The forum broke barriers. “Our perception of an administration closed to creating something like an office of sustainability was shattered,” Smith BA’01 BS’01 MAr’07 says. “It became clear that many staff at the University were already working to integrate ecological principles and that administrators were working hard to provide the necessary resources to support these activities.”
Indeed, just a month before their forum at the Union Building, Lorris Betz, then senior vice president of Health Sciences, had asked Bruce Gillars, the associate director of Space Planning and Management, to host a campuswide teleconference on sustainable practices for universities. After the October teleconference, and unbeknownst to students, Betz then had begun recruiting a group of faculty members to develop an action plan for what sustainability might look like at the U. At the forum, the students learned that faculty members and administrators were moving right beside them in support of campus sustainability. The U’s Facilities Office had already been taking measures toward sustainability, such as improving energy efficiency across campus. “Facilities was very much out ahead of us, but over time I believe SEED got everyone in the same room,” Smith says. As a result of that November meeting, and with the concept of campus sustainability firmly planted, the administrators, faculty and staff members, and students organized more forums, and they created a task force for designing an Office of Sustainability.
Six years later, the seeds of those efforts have grown. The University of Utah has a formal Office of Sustainability, and the campus is now nationally recognized for energy innovation and energy efficiency. The campus is on track to “water neutrality” by 2020 by capturing and using for irrigation only water that falls naturally on campus. The U is leading state efforts to design and construct energy-efficient, LEED-standardized buildings. And students have worked to legitimize their campus gardens as a valuable landscape feature and outdoor laboratory for academic research projects.

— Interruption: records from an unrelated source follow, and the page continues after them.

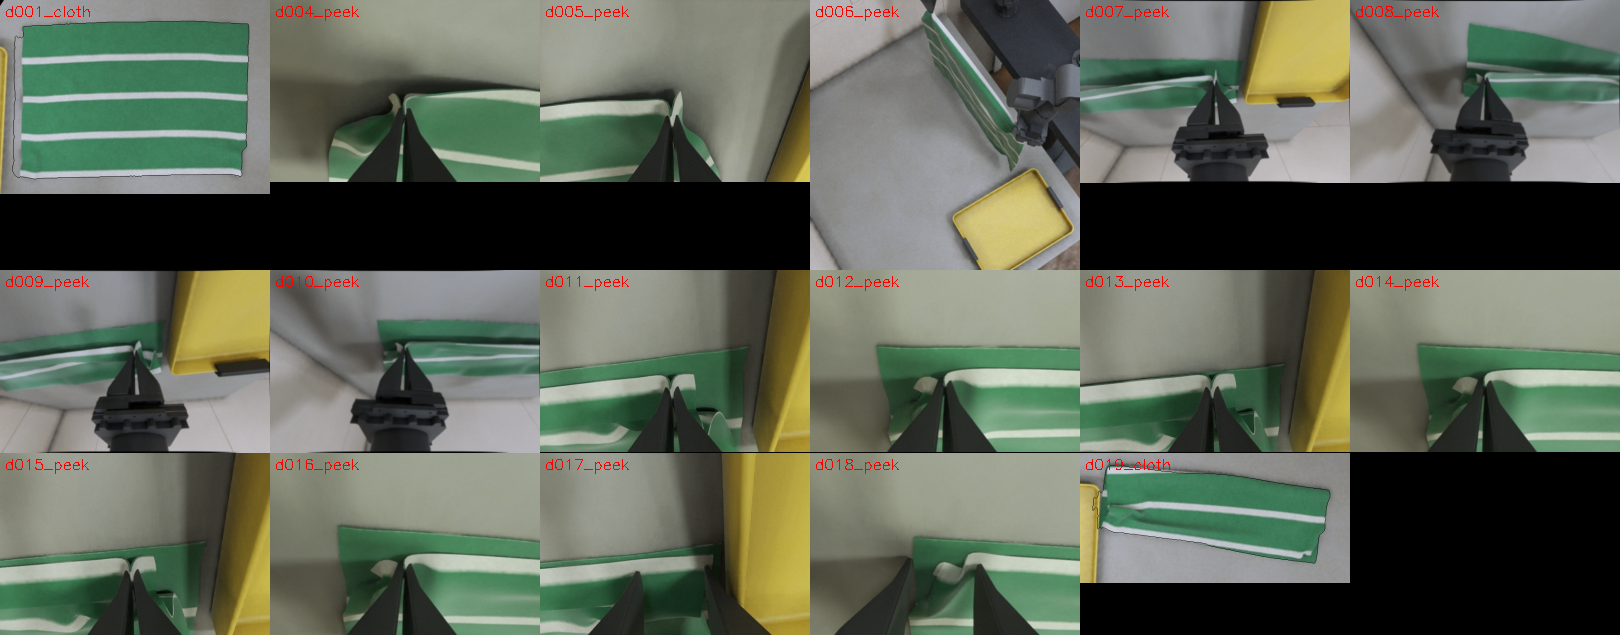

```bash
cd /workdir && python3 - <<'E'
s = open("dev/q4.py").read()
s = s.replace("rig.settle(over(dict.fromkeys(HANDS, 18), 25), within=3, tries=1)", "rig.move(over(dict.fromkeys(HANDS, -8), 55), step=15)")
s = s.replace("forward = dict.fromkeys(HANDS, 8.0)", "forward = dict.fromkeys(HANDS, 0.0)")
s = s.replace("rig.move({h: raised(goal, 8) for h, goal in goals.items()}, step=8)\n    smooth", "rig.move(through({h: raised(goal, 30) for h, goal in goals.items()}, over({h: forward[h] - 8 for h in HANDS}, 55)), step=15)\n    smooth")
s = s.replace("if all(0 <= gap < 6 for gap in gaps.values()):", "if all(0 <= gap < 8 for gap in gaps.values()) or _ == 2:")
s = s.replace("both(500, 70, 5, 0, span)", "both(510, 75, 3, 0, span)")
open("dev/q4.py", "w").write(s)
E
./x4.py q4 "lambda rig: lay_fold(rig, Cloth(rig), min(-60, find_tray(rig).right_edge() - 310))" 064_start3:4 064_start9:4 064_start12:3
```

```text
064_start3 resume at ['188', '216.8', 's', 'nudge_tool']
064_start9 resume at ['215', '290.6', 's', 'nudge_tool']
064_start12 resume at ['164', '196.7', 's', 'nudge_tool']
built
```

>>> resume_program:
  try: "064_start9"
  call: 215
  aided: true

Last year, the U was one of five U.S. universities invited by the White House and the U.S. Department of Energy to be inaugural partners in the Better Buildings Challenge, a national initiative that has a goal of making American buildings 20 percent more energy efficient by 2020. And the U.S. Environmental Protection Agency ranked the University of Utah third in the nation on its most recent list of college and university “green power partners,” for taking extraordinary efforts to reduce the environmental impacts of electricity use and support renewable energy development.
Paul Rowland, president of the Association for the Advancement of Sustainability in Higher Education (AASHE), an advocacy group based in Colorado, says the University of Utah’s achievements are nationally significant, but the U still has room for improvement. The U is one of about 200 institutions that currently participate in the group’s Sustainability Tracking Assessment and Rating System. The number of institutions that participate is only about 10 percent of all U.S. colleges or universities, so the U’s efforts are noteworthy, especially in the area of co-curricular education, he says. “The whole host of activities they do with students—that’s clearly one of the places where they shine.”
Compared with other Pac-12 schools, the U ranks somewhere in the middle. Rowland’s group gave the U a “Bronze” rating last year for campus sustainability efforts that include education and research, operations, planning, administration, and innovation. The only other Pac-12 schools to complete his association’s voluntary assessment last year—the University of Colorado and Oregon State University—both received “Gold” ratings. Another group, the Sustainable Endowments Institute, gave Utah a B+ on its “Green Report Card” in 2011. To determine its grades, the institute evaluated more than 300 colleges in the United States and Canada in the areas of climate change and energy, green building, food and recycling, student involvement, and transportation. However, as The Chronicle of Higher Education noted in an article last year about the report cards, “sustainability is an inherently difficult thing to measure, and some sustainability advocates have worried that sustainability-rating systems may—like the U.S. News & World Report rankings—do more harm than good.”
Back in the late 1990s, sustainability was on few people’s radars, at the University of Utah or on most other campuses nationwide. But as a U undergraduate student in 1998, Kevin Emerson BS’02 remembers discovering a student group through the Lowell Bennion Community Service Center called Terra Firma (which means “solid earth” in Latin). The group was a collection of students involved in environmental awareness and activism. They took on controversial local issues such as the then-proposed Legacy Highway, and they worked to tackle environmental problems at the U, including campus waste. “There basically was no campus recycling when I was involved with Terra Firma,” says Emerson. “We actually dug through bags and bags of waste doing waste audits, to get a feel for how much recyclable material we were throwing away.”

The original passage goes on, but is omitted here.